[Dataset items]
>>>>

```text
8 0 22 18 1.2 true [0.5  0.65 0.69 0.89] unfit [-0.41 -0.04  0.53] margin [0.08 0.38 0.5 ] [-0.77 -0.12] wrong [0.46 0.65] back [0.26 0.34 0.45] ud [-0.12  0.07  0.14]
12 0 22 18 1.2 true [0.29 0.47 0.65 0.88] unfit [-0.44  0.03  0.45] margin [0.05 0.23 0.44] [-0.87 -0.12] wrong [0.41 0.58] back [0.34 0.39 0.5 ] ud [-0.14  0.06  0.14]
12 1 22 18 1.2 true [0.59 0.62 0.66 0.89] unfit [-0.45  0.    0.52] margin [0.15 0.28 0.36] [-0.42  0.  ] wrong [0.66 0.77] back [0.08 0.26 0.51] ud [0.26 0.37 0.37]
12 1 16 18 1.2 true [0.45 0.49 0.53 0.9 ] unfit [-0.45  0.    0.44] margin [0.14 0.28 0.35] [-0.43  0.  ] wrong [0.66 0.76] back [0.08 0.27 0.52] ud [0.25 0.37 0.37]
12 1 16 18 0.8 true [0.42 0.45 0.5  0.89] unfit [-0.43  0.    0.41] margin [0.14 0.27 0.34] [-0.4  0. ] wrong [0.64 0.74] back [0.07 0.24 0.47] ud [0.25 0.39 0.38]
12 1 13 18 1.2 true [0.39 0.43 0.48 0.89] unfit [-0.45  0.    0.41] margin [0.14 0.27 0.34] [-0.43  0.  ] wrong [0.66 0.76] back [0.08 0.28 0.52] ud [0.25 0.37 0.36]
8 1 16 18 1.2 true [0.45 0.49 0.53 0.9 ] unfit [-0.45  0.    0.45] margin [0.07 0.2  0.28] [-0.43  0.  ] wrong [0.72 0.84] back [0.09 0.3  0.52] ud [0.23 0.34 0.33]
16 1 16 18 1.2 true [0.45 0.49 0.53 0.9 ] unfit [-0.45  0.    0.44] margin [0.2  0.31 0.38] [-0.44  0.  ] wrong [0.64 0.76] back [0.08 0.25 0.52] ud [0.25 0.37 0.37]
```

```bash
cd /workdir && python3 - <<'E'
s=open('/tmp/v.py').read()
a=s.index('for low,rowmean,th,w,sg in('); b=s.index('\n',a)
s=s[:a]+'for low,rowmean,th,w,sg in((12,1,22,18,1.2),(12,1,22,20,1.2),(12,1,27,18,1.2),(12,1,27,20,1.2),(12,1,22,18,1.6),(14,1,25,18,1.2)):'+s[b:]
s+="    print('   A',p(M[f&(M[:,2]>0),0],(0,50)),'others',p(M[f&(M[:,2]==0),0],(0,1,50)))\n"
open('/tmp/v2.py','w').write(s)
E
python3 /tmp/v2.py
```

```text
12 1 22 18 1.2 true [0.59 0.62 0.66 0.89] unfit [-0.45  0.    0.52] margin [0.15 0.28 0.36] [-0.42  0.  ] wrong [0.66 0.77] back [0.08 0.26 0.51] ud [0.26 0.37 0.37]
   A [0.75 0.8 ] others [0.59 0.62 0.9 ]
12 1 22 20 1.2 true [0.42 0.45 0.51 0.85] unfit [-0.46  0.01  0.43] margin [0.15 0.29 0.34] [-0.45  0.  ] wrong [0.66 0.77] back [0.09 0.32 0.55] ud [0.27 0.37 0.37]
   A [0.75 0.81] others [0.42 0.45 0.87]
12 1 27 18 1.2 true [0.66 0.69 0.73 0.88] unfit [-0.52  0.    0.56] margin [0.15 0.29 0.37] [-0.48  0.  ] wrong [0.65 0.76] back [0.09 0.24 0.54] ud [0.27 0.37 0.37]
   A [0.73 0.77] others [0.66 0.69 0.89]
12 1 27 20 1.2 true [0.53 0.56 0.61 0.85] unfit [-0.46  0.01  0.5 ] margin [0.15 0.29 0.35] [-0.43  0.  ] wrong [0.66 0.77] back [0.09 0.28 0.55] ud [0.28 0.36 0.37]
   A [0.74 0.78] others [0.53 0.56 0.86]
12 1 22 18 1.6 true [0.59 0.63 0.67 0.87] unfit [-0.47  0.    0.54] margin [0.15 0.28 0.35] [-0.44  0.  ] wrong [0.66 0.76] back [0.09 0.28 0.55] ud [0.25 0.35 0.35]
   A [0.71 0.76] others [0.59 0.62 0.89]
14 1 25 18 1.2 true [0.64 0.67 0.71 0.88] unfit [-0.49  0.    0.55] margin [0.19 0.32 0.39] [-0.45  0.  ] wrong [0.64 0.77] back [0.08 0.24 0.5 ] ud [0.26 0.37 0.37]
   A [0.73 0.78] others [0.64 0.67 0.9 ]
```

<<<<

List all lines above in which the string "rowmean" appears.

a=s.index('for low,rowmean,th,w,sg in('); b=s.index('\n',a)
s=s[:a]+'for low,rowmean,th,w,sg in((12,1,22,18,1.2),(12,1,22,20,1.2),(12,1,27,18,1.2),(12,1,27,20,1.2),(12,1,22,18,1.6),(14,1,25,18,1.2)):'+s[b:]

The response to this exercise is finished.